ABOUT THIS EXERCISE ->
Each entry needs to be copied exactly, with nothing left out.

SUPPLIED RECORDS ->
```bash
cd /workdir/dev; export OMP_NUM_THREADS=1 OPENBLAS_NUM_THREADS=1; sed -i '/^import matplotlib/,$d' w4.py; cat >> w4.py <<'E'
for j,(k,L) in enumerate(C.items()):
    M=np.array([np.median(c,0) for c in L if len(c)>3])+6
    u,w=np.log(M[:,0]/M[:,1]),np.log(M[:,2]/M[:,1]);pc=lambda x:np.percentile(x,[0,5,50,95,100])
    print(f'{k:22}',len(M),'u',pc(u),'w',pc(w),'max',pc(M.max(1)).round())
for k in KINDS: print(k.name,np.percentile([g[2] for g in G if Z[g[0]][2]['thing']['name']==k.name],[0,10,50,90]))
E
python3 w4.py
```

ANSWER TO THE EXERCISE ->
```bash
cd /workdir/dev; export OMP_NUM_THREADS=1 OPENBLAS_NUM_THREADS=1; sed -i '/^import matplotlib/,$d' w4.py; cat >> w4.py <<'E'
for j,(k,L) in enumerate(C.items()):
    M=np.array([np.median(c,0) for c in L if len(c)>3])+6
    u,w=np.log(M[:,0]/M[:,1]),np.log(M[:,2]/M[:,1]);pc=lambda x:np.percentile(x,[0,5,50,95,100])
    print(f'{k:22}',len(M),'u',pc(u),'w',pc(w),'max',pc(M.max(1)).round())
for k in KINDS: print(k.name,np.percentile([g[2] for g in G if Z[g[0]][2]['thing']['name']==k.name],[0,10,50,90]))
E
python3 w4.py
```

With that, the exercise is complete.